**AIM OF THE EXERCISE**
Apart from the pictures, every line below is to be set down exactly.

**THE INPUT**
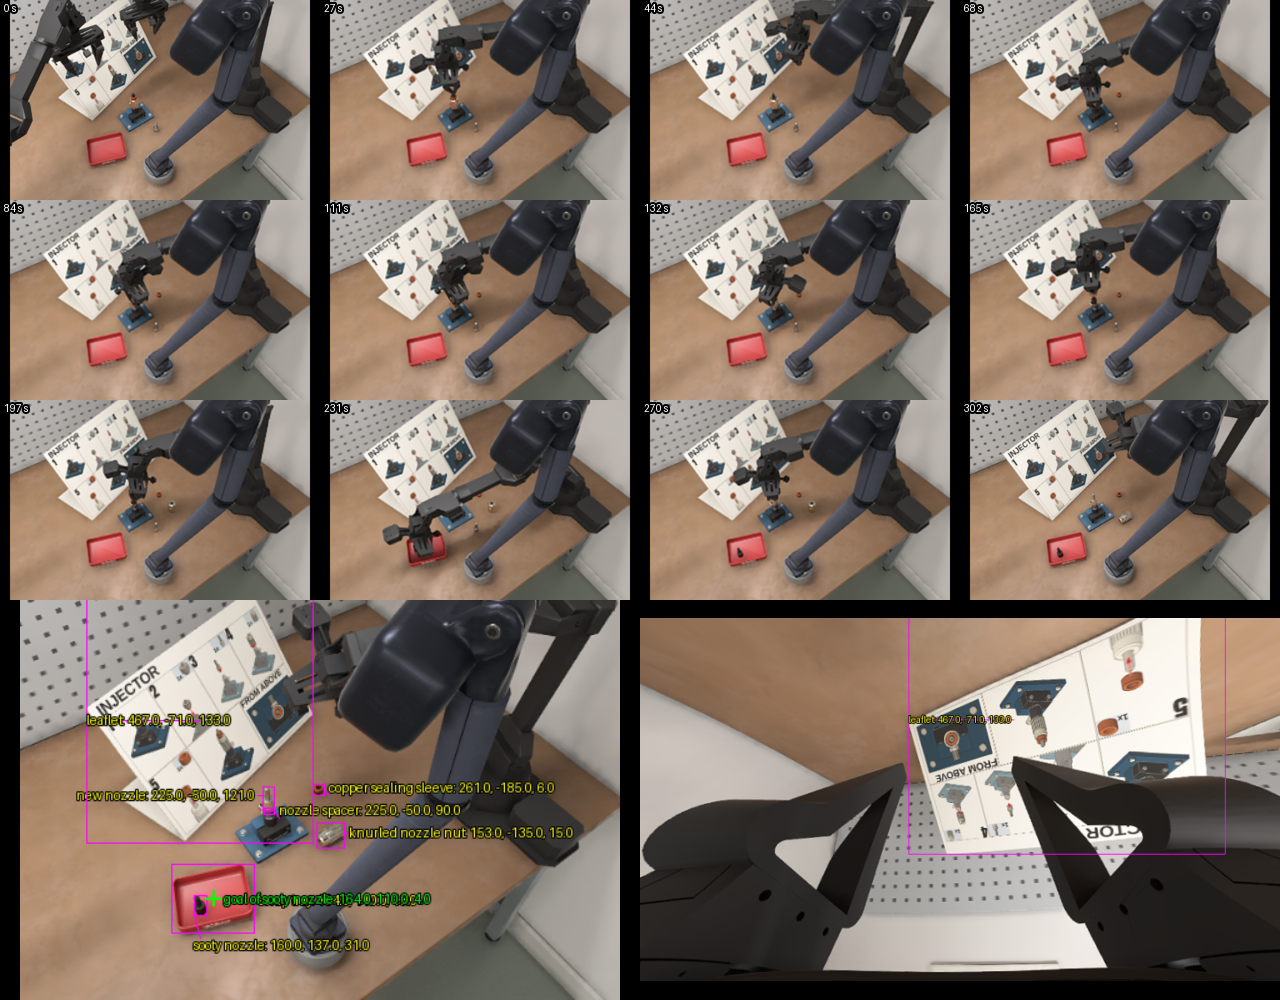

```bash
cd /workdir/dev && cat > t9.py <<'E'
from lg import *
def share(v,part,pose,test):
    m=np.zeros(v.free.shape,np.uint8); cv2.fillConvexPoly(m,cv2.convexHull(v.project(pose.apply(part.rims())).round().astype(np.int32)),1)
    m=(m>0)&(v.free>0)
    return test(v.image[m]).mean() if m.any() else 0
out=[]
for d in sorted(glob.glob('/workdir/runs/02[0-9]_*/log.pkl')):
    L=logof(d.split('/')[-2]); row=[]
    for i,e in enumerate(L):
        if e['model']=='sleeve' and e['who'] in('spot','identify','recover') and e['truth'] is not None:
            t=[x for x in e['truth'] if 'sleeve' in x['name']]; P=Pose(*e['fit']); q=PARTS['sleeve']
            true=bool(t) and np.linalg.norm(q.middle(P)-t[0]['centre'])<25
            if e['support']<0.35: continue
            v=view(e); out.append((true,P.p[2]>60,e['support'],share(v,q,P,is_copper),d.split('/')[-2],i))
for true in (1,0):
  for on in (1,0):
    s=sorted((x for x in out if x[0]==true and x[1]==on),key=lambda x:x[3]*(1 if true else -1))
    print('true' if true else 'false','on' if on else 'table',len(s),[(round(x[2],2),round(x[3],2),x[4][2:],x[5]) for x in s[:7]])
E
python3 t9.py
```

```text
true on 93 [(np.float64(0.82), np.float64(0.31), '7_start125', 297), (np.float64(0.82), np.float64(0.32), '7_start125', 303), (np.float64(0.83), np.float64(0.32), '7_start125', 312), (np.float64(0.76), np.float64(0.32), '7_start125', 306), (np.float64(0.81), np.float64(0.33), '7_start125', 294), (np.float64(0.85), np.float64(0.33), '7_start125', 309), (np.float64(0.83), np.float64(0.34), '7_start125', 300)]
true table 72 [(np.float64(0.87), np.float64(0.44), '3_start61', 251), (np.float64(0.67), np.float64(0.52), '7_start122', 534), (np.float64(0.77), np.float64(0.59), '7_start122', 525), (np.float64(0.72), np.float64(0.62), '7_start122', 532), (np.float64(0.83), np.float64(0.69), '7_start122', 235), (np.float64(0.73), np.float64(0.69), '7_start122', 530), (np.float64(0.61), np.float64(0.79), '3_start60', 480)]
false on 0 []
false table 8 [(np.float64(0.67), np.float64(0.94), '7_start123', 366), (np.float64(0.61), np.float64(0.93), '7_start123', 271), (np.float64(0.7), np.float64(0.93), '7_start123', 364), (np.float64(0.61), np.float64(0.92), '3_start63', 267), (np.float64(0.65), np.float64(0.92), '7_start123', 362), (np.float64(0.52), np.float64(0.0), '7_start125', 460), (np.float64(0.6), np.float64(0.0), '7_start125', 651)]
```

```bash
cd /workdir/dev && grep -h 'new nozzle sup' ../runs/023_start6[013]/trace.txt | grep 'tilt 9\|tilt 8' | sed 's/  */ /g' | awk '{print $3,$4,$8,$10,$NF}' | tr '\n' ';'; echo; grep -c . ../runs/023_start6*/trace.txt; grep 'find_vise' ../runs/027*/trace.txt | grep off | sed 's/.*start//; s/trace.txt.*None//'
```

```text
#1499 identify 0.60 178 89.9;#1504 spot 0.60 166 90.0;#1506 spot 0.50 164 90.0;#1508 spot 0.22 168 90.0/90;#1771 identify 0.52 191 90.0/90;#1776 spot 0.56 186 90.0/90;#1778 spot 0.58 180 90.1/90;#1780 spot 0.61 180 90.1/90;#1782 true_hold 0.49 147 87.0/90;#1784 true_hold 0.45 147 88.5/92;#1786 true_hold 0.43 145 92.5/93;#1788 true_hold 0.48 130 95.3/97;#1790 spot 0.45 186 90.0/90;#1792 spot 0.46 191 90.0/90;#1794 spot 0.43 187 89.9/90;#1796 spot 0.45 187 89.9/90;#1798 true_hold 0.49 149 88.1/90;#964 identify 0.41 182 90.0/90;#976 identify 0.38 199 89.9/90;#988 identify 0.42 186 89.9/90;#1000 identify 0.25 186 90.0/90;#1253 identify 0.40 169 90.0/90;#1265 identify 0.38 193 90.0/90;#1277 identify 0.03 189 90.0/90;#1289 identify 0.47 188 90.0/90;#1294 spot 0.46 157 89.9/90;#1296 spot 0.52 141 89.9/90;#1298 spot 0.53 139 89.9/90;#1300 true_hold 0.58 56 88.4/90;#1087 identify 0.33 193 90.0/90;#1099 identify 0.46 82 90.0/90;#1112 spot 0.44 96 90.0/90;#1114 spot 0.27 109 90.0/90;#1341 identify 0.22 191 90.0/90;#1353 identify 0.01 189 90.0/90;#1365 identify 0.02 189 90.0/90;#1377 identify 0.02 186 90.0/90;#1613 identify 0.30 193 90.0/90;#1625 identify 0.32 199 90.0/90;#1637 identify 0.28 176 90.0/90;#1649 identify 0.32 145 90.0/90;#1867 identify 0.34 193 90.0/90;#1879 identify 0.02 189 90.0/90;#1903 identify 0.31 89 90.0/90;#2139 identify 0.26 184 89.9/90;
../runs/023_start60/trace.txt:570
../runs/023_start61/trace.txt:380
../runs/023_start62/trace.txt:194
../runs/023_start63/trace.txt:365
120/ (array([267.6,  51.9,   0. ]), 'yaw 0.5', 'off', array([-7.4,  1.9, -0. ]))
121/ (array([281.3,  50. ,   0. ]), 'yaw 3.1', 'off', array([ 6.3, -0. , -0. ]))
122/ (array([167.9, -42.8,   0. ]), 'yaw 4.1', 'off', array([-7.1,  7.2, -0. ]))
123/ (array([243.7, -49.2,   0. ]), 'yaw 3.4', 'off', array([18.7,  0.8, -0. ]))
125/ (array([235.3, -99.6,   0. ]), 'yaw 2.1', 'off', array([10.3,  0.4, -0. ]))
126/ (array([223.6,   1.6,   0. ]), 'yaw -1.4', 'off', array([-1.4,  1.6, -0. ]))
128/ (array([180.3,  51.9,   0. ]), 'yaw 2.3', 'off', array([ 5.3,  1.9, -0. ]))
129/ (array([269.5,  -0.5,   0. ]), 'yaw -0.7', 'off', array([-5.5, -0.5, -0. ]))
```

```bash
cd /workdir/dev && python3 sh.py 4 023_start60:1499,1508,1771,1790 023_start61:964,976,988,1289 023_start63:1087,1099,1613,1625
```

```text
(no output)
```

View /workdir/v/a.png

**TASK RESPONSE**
```bash
cd /workdir/dev && cat > t9.py <<'E'
from lg import *
def share(v,part,pose,test):
    m=np.zeros(v.free.shape,np.uint8); cv2.fillConvexPoly(m,cv2.convexHull(v.project(pose.apply(part.rims())).round().astype(np.int32)),1)
    m=(m>0)&(v.free>0)
    return test(v.image[m]).mean() if m.any() else 0
out=[]
for d in sorted(glob.glob('/workdir/runs/02[0-9]_*/log.pkl')):
    L=logof(d.split('/')[-2]); row=[]
    for i,e in enumerate(L):
        if e['model']=='sleeve' and e['who'] in('spot','identify','recover') and e['truth'] is not None:
            t=[x for x in e['truth'] if 'sleeve' in x['name']]; P=Pose(*e['fit']); q=PARTS['sleeve']
            true=bool(t) and np.linalg.norm(q.middle(P)-t[0]['centre'])<25
            if e['support']<0.35: continue
            v=view(e); out.append((true,P.p[2]>60,e['support'],share(v,q,P,is_copper),d.split('/')[-2],i))
for true in (1,0):
  for on in (1,0):
    s=sorted((x for x in out if x[0]==true and x[1]==on),key=lambda x:x[3]*(1 if true else -1))
    print('true' if true else 'false','on' if on else 'table',len(s),[(round(x[2],2),round(x[3],2),x[4][2:],x[5]) for x in s[:7]])
E
python3 t9.py
```

```text
true on 93 [(np.float64(0.82), np.float64(0.31), '7_start125', 297), (np.float64(0.82), np.float64(0.32), '7_start125', 303), (np.float64(0.83), np.float64(0.32), '7_start125', 312), (np.float64(0.76), np.float64(0.32), '7_start125', 306), (np.float64(0.81), np.float64(0.33), '7_start125', 294), (np.float64(0.85), np.float64(0.33), '7_start125', 309), (np.float64(0.83), np.float64(0.34), '7_start125', 300)]
true table 72 [(np.float64(0.87), np.float64(0.44), '3_start61', 251), (np.float64(0.67), np.float64(0.52), '7_start122', 534), (np.float64(0.77), np.float64(0.59), '7_start122', 525), (np.float64(0.72), np.float64(0.62), '7_start122', 532), (np.float64(0.83), np.float64(0.69), '7_start122', 235), (np.float64(0.73), np.float64(0.69), '7_start122', 530), (np.float64(0.61), np.float64(0.79), '3_start60', 480)]
false on 0 []
false table 8 [(np.float64(0.67), np.float64(0.94), '7_start123', 366), (np.float64(0.61), np.float64(0.93), '7_start123', 271), (np.float64(0.7), np.float64(0.93), '7_start123', 364), (np.float64(0.61), np.float64(0.92), '3_start63', 267), (np.float64(0.65), np.float64(0.92), '7_start123', 362), (np.float64(0.52), np.float64(0.0), '7_start125', 460), (np.float64(0.6), np.float64(0.0), '7_start125', 651)]
```

```bash
cd /workdir/dev && grep -h 'new nozzle sup' ../runs/023_start6[013]/trace.txt | grep 'tilt 9\|tilt 8' | sed 's/  */ /g' | awk '{print $3,$4,$8,$10,$NF}' | tr '\n' ';'; echo; grep -c . ../runs/023_start6*/trace.txt; grep 'find_vise' ../runs/027*/trace.txt | grep off | sed 's/.*start//; s/trace.txt.*None//'
```

```text
#1499 identify 0.60 178 89.9;#1504 spot 0.60 166 90.0;#1506 spot 0.50 164 90.0;#1508 spot 0.22 168 90.0/90;#1771 identify 0.52 191 90.0/90;#1776 spot 0.56 186 90.0/90;#1778 spot 0.58 180 90.1/90;#1780 spot 0.61 180 90.1/90;#1782 true_hold 0.49 147 87.0/90;#1784 true_hold 0.45 147 88.5/92;#1786 true_hold 0.43 145 92.5/93;#1788 true_hold 0.48 130 95.3/97;#1790 spot 0.45 186 90.0/90;#1792 spot 0.46 191 90.0/90;#1794 spot 0.43 187 89.9/90;#1796 spot 0.45 187 89.9/90;#1798 true_hold 0.49 149 88.1/90;#964 identify 0.41 182 90.0/90;#976 identify 0.38 199 89.9/90;#988 identify 0.42 186 89.9/90;#1000 identify 0.25 186 90.0/90;#1253 identify 0.40 169 90.0/90;#1265 identify 0.38 193 90.0/90;#1277 identify 0.03 189 90.0/90;#1289 identify 0.47 188 90.0/90;#1294 spot 0.46 157 89.9/90;#1296 spot 0.52 141 89.9/90;#1298 spot 0.53 139 89.9/90;#1300 true_hold 0.58 56 88.4/90;#1087 identify 0.33 193 90.0/90;#1099 identify 0.46 82 90.0/90;#1112 spot 0.44 96 90.0/90;#1114 spot 0.27 109 90.0/90;#1341 identify 0.22 191 90.0/90;#1353 identify 0.01 189 90.0/90;#1365 identify 0.02 189 90.0/90;#1377 identify 0.02 186 90.0/90;#1613 identify 0.30 193 90.0/90;#1625 identify 0.32 199 90.0/90;#1637 identify 0.28 176 90.0/90;#1649 identify 0.32 145 90.0/90;#1867 identify 0.34 193 90.0/90;#1879 identify 0.02 189 90.0/90;#1903 identify 0.31 89 90.0/90;#2139 identify 0.26 184 89.9/90;
../runs/023_start60/trace.txt:570
../runs/023_start61/trace.txt:380
../runs/023_start62/trace.txt:194
../runs/023_start63/trace.txt:365
120/ (array([267.6,  51.9,   0. ]), 'yaw 0.5', 'off', array([-7.4,  1.9, -0. ]))
121/ (array([281.3,  50. ,   0. ]), 'yaw 3.1', 'off', array([ 6.3, -0. , -0. ]))
122/ (array([167.9, -42.8,   0. ]), 'yaw 4.1', 'off', array([-7.1,  7.2, -0. ]))
123/ (array([243.7, -49.2,   0. ]), 'yaw 3.4', 'off', array([18.7,  0.8, -0. ]))
125/ (array([235.3, -99.6,   0. ]), 'yaw 2.1', 'off', array([10.3,  0.4, -0. ]))
126/ (array([223.6,   1.6,   0. ]), 'yaw -1.4', 'off', array([-1.4,  1.6, -0. ]))
128/ (array([180.3,  51.9,   0. ]), 'yaw 2.3', 'off', array([ 5.3,  1.9, -0. ]))
129/ (array([269.5,  -0.5,   0. ]), 'yaw -0.7', 'off', array([-5.5, -0.5, -0. ]))
```

```bash
cd /workdir/dev && python3 sh.py 4 023_start60:1499,1508,1771,1790 023_start61:964,976,988,1289 023_start63:1087,1099,1613,1625
```

```text
(no output)
```

View /workdir/v/a.png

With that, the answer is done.